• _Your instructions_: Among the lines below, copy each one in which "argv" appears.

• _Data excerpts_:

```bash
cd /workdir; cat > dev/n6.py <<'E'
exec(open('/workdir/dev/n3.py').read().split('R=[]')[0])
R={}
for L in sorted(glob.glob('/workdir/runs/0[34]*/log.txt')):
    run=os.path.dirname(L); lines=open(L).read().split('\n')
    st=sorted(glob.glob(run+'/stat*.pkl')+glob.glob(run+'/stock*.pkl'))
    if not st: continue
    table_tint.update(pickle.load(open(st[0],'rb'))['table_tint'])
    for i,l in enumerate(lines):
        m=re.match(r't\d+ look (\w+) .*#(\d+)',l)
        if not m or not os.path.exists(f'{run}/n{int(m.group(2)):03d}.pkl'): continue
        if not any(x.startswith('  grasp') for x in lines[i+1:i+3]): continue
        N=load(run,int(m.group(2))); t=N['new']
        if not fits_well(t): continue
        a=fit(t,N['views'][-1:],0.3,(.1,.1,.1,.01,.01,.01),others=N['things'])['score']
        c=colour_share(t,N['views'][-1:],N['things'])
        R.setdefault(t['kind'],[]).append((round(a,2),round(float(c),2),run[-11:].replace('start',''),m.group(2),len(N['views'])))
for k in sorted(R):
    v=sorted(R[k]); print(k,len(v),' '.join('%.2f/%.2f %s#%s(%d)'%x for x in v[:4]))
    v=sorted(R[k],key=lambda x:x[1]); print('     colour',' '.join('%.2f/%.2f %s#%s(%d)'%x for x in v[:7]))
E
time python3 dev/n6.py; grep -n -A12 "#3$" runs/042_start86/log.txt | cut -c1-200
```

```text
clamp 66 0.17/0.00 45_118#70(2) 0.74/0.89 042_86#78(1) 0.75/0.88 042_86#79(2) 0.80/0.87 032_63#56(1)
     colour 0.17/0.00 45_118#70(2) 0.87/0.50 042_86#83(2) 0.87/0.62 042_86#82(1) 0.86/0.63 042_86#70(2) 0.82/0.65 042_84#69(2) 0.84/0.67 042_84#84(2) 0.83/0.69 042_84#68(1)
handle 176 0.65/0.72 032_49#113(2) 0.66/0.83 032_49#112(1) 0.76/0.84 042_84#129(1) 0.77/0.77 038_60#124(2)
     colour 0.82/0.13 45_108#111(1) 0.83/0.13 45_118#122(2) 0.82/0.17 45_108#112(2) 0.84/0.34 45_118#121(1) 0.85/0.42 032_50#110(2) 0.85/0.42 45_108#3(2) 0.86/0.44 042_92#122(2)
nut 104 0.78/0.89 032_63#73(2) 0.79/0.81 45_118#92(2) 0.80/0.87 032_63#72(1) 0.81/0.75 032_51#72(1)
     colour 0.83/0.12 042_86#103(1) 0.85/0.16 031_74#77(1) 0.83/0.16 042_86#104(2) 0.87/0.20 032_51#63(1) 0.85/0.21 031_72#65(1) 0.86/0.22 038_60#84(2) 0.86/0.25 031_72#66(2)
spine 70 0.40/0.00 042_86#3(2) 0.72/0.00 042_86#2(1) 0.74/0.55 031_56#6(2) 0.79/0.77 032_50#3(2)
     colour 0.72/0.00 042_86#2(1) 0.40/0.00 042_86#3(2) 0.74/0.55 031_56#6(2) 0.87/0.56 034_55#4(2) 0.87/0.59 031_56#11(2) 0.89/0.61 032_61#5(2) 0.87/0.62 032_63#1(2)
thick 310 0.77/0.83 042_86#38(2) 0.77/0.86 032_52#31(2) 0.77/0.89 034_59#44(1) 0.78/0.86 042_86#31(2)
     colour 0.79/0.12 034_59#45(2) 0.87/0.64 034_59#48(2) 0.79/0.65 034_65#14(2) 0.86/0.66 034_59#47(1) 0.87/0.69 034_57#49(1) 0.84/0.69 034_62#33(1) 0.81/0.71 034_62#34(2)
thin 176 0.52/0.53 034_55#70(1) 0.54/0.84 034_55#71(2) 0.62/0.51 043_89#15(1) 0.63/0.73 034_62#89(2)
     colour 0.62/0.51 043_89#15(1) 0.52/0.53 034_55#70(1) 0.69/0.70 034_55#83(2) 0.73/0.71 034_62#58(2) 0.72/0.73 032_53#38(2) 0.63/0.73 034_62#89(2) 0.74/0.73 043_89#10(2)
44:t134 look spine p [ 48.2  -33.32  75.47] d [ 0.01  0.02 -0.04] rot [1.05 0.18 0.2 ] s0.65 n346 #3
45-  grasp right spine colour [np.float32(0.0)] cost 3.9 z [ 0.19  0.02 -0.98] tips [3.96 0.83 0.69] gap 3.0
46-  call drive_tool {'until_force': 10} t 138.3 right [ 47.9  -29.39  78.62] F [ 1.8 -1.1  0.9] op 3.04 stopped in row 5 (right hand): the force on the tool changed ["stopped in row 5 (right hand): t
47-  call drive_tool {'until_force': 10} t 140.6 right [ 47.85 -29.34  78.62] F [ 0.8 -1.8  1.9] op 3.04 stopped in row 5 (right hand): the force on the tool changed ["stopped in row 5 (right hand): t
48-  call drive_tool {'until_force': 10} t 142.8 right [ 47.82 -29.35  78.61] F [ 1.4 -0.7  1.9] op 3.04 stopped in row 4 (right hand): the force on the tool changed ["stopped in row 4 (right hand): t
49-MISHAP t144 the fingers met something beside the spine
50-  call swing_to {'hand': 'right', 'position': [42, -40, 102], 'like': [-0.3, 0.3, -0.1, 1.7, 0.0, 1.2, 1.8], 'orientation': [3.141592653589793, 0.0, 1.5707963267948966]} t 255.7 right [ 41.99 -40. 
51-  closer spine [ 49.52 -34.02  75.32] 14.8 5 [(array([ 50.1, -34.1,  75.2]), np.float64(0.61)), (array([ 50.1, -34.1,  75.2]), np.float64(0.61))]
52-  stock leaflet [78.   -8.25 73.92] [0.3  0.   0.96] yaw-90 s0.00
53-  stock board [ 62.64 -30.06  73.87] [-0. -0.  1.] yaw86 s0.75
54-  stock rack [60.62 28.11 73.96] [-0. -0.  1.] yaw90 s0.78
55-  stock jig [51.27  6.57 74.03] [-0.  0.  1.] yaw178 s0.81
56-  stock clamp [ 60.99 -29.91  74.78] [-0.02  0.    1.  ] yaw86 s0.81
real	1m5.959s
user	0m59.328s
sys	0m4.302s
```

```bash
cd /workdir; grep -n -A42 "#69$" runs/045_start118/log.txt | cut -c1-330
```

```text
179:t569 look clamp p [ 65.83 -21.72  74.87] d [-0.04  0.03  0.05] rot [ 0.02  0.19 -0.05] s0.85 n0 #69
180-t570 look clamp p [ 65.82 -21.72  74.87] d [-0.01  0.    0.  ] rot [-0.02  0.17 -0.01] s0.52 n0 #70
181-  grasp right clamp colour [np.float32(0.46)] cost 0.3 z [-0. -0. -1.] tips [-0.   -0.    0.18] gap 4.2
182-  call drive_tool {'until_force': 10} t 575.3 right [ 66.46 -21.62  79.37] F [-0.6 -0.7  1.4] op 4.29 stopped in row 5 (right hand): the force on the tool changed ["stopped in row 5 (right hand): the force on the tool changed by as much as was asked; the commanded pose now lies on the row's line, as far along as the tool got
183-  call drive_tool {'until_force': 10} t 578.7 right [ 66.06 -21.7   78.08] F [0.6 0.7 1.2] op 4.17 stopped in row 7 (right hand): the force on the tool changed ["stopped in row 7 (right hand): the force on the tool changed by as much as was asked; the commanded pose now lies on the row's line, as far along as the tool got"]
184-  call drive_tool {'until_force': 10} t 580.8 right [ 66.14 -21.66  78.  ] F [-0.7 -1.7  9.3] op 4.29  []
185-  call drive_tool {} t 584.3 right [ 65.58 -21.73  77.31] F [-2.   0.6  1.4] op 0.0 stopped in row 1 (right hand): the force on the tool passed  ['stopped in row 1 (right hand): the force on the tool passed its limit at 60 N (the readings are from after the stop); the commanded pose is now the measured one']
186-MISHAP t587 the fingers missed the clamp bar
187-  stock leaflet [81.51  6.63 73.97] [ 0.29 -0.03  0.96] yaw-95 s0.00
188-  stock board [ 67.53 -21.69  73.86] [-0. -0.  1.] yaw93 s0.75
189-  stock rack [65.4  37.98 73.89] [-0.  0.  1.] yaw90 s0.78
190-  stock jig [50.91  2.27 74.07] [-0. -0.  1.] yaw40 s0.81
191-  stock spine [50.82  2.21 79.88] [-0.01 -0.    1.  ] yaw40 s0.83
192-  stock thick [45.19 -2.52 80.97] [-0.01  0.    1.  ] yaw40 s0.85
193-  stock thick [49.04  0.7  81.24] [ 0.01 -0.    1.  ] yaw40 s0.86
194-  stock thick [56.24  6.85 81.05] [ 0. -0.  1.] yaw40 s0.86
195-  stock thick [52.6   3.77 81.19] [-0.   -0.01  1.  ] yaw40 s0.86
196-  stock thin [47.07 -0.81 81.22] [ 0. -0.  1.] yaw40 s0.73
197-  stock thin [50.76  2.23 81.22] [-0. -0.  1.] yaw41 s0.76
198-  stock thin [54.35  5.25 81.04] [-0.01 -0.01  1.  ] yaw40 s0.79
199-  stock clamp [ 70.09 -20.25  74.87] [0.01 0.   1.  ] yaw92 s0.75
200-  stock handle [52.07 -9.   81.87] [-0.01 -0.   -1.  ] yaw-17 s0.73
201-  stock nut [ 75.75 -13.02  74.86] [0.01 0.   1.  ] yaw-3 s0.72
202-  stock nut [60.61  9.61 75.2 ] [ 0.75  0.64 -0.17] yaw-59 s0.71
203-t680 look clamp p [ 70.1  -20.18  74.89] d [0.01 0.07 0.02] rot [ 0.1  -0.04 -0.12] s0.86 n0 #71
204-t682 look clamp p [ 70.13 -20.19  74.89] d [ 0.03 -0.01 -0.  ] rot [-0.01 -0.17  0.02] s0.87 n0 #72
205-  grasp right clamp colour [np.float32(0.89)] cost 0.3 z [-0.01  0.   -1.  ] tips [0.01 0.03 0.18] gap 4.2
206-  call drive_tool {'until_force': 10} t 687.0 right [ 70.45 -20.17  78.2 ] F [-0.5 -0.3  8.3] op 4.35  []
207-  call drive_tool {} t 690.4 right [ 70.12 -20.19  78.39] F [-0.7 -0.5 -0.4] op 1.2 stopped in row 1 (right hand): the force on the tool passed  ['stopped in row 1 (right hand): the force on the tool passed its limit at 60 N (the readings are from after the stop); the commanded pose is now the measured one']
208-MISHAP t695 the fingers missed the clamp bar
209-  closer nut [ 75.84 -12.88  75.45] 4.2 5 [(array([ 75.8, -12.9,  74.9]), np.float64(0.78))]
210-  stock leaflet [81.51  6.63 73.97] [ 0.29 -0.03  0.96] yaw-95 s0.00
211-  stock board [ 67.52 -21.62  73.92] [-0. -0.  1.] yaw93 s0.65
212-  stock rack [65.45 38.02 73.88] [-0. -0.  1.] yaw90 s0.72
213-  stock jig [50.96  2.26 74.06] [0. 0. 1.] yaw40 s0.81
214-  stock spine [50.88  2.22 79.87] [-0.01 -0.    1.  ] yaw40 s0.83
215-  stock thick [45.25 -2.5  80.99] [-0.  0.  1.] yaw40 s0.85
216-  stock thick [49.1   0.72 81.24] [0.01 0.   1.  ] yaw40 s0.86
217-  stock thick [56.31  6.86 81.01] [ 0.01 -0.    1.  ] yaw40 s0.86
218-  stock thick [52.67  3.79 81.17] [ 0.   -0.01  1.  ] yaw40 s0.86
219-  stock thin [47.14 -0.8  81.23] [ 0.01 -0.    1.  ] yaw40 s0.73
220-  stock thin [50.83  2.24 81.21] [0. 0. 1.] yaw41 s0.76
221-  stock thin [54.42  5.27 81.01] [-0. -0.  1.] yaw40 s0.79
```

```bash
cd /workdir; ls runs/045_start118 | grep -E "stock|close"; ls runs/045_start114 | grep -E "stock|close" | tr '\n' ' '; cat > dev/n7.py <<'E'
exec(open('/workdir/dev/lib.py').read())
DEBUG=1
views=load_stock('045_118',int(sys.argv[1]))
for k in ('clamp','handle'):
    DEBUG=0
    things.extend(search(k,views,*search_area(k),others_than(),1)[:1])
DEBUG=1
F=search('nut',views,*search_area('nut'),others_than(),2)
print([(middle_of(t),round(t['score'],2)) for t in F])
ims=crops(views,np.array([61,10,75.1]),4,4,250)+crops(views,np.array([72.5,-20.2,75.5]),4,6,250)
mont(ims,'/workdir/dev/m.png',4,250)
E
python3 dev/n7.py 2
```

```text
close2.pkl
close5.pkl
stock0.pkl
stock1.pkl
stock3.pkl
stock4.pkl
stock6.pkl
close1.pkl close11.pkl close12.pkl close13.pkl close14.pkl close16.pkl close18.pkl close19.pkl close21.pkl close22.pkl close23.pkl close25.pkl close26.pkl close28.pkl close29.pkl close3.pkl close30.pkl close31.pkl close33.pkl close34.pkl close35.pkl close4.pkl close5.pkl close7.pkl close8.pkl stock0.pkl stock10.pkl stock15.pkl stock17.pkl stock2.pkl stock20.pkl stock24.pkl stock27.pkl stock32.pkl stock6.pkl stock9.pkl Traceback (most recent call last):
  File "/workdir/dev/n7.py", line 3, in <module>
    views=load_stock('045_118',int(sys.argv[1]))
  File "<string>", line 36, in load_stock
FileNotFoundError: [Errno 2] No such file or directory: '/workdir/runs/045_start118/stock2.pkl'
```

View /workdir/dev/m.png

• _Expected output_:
views=load_stock('045_118',int(sys.argv[1]))
    views=load_stock('045_118',int(sys.argv[1]))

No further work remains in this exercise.